The response wasn't only that lawyers should not always be imputed with their client's views (the only thing you expressly rejected). It is that there is currently a strong norm that we should almost never consider representation as probative evidence (unless it rises to the Giuliani level where he is not acting like a lawyer anymore), even when as a factual matter it is probative of the lawyer's views. It would be a non-sequitur to argue that your argument necessarily implies that the lawyers representing Guantanamo detainees were terrorist sympathizers. It is not a non-sequitur to say that your argument implies that others are entitled to raise the question of those lawyers' patriotism and then have a long debate about whether they represented detainees because they believed everyone is entitled to a defense or because they don't believe in American Greatness or . . . etc etc.

To use your analogy, it is not "Dorf's wrong because some right-wing commentators aren't trolls." It is "you might be right factually, but there is a strong norm against calling someone a troll unless their behavior is really extreme, and we should stick to that norm because there are good policy reasons for it."

Michael C. Dorf said...

We can agree to disagree about whether my analogy about the arguments made by Hash and TJ mischaracterized their points and about whether their arguments misunderstood mine.

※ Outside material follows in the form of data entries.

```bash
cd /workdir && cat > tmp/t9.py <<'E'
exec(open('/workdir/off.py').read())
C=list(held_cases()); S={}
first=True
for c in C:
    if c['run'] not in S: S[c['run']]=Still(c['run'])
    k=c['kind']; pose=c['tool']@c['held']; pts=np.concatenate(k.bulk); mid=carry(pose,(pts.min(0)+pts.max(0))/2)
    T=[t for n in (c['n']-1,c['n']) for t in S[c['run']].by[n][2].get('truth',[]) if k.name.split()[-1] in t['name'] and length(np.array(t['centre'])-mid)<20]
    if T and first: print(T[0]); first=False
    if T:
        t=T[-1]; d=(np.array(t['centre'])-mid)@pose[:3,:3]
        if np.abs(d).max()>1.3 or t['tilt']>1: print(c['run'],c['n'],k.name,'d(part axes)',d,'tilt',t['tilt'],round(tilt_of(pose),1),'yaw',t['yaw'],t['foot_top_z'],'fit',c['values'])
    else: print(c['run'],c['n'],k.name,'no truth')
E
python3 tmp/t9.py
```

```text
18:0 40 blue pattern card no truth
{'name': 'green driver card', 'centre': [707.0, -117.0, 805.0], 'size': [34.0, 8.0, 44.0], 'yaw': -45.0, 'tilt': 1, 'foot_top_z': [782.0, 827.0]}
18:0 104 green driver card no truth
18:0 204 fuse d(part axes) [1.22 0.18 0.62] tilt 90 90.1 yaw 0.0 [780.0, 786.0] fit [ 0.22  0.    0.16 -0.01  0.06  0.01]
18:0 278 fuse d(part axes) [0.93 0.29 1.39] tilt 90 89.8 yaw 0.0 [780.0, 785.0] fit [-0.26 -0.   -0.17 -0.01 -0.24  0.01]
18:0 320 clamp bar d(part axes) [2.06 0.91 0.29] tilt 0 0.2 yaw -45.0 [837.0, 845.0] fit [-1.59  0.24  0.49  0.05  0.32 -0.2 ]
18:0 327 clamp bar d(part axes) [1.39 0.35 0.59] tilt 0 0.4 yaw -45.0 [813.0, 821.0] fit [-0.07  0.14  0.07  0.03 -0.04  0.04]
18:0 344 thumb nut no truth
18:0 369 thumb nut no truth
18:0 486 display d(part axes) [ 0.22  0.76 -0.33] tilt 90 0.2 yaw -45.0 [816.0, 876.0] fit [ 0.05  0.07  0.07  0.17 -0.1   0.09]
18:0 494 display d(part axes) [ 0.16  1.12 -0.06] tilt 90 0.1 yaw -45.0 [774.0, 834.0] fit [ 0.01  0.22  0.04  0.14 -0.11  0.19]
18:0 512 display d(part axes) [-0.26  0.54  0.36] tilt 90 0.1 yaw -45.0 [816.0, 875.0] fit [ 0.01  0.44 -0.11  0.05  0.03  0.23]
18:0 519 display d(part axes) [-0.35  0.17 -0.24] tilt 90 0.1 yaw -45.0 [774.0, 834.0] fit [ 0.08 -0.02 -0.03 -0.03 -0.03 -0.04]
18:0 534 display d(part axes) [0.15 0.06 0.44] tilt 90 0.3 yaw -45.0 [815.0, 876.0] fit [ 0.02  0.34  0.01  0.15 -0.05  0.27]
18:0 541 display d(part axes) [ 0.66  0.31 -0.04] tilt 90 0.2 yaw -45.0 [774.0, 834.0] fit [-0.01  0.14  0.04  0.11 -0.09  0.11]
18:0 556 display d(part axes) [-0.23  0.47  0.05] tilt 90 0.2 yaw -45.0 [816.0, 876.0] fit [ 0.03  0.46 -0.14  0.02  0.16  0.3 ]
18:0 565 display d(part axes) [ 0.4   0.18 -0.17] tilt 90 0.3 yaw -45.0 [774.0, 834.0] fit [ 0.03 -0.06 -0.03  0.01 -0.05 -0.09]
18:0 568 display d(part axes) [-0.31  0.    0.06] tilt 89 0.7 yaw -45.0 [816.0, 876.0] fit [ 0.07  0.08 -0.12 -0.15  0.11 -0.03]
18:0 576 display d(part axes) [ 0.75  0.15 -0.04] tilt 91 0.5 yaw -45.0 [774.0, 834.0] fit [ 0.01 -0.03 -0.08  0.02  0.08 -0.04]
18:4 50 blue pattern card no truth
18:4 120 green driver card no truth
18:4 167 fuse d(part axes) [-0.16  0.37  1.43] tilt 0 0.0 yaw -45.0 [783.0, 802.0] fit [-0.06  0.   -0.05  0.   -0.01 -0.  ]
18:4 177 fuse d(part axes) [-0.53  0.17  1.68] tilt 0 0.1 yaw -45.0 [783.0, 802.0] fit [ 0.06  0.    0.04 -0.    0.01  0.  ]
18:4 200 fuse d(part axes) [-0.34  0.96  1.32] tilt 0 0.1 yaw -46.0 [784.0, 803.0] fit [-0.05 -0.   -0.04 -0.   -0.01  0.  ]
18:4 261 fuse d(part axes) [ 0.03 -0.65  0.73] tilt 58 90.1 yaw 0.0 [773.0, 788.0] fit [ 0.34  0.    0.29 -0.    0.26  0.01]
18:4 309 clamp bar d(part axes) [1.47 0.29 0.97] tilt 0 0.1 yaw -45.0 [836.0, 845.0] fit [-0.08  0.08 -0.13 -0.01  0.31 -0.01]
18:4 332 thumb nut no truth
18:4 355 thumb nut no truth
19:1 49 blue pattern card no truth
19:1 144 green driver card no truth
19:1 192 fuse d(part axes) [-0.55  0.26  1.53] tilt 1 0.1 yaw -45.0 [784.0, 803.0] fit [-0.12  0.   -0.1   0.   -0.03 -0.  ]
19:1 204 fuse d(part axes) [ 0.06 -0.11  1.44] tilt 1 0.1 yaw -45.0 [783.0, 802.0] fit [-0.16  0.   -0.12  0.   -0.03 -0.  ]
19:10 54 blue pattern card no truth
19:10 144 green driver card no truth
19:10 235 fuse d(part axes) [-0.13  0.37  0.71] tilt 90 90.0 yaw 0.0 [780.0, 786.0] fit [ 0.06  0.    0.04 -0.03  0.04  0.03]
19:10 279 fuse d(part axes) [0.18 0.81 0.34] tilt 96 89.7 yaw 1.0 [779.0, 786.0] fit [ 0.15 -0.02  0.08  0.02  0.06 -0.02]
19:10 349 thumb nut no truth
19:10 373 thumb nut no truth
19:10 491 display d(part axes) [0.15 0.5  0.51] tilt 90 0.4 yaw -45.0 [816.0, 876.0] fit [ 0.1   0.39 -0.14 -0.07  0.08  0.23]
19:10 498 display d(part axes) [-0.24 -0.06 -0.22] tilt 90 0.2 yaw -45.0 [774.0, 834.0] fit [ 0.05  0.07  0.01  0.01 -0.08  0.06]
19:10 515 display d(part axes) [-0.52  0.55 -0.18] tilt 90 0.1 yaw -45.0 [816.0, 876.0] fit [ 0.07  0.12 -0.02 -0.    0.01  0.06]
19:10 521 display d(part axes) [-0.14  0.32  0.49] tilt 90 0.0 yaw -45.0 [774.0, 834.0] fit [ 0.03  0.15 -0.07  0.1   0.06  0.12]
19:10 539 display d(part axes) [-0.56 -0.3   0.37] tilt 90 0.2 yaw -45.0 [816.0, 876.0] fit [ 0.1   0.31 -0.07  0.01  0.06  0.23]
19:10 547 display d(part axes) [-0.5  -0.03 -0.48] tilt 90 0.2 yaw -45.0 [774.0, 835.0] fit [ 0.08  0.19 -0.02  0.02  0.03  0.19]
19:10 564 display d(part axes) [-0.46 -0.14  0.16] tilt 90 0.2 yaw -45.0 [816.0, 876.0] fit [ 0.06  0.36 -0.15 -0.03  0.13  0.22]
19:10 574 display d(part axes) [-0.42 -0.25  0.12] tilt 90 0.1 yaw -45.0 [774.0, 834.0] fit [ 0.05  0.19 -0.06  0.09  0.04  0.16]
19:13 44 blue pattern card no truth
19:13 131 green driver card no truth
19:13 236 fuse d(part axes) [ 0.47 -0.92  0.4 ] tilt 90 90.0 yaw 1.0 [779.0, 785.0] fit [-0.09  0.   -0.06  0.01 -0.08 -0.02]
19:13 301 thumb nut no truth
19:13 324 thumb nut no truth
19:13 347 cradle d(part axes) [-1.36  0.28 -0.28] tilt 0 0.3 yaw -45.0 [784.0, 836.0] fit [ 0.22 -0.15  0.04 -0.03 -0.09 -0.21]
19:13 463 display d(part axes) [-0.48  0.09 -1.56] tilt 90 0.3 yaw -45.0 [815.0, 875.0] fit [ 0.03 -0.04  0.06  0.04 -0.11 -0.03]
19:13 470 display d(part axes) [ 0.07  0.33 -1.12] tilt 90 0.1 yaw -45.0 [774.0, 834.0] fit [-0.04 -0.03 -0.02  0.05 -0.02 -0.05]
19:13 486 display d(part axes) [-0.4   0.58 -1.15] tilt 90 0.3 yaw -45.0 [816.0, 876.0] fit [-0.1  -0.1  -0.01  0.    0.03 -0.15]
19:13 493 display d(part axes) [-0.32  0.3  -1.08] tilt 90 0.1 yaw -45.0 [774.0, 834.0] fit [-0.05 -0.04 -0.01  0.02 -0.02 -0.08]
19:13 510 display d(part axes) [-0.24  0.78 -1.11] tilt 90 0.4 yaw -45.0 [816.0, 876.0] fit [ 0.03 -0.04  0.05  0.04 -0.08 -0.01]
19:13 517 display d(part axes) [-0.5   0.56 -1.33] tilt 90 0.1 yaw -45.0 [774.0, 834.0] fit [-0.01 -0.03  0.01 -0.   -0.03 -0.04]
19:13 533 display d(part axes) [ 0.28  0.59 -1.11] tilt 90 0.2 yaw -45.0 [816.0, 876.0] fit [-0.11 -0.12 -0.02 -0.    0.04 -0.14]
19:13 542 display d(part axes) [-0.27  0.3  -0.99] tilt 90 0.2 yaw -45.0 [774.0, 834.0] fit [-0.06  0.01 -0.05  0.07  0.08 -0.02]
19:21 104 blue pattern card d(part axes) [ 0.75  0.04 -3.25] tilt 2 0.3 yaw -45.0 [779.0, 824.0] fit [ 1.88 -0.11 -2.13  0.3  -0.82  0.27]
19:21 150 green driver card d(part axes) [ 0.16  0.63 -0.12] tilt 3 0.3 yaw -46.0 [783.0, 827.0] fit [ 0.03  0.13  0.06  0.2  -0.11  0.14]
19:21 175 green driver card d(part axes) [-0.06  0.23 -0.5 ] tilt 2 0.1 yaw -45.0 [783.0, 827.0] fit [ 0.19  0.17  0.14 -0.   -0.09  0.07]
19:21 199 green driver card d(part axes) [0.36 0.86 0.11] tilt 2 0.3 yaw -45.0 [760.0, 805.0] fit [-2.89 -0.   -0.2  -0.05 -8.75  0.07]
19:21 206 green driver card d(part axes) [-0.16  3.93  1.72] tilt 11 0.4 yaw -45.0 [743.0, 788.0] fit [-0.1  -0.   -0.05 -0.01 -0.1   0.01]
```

To be clear about one thing, though, in my analogy, I meant for them to be the people making arguments in good faith and for Unknown to be the troll. I thought the double analogy was clever but it was perhaps more opaque than subtle.

FWIW, my colleague Brad Wendel, whose specialty is Professional Responsibility, wrote on FB (where I promoted this post) that while the strong norm TJ identifies is indeed the prevailing view in the profession, there is a growing body of work pushing back on it in the way I suggest here. And finally, I would add, as I said in the post, that I'm not even sure I disagree with the norm. I was merely arguing that it ought to be open for discussion.

Greg said...

Hashim, I can say that coming from a family that has both prosecutors and defense attorneys, and their chosen specialties do affect their views on other events. Most often this shows up in trust in law enforcement, but I have to believe that a lawyer who specializes in sexual assault defense would probably have a harder time empathizing with sexual assault victims, in that they would at least view them with more skepticism than the average person. Similarly, a prosecutor who specializes in sexual assault prosecution would probably have less empathy than the average person towards someone accused of sexual assault.

One important difference is that we as a society see less need for empathy towards those accused of sexual assault than for its victims. As Prof. Colb has indicated many times, those accused of sexual assault are, as a whole, likely guilty, and those who claim to have been sexually assaulted, likely have been. As such, a potential lack of empathy toward sexual assault victims is more likely to be considered disqualifying than a lack of empathy towards those accused of sexual assault.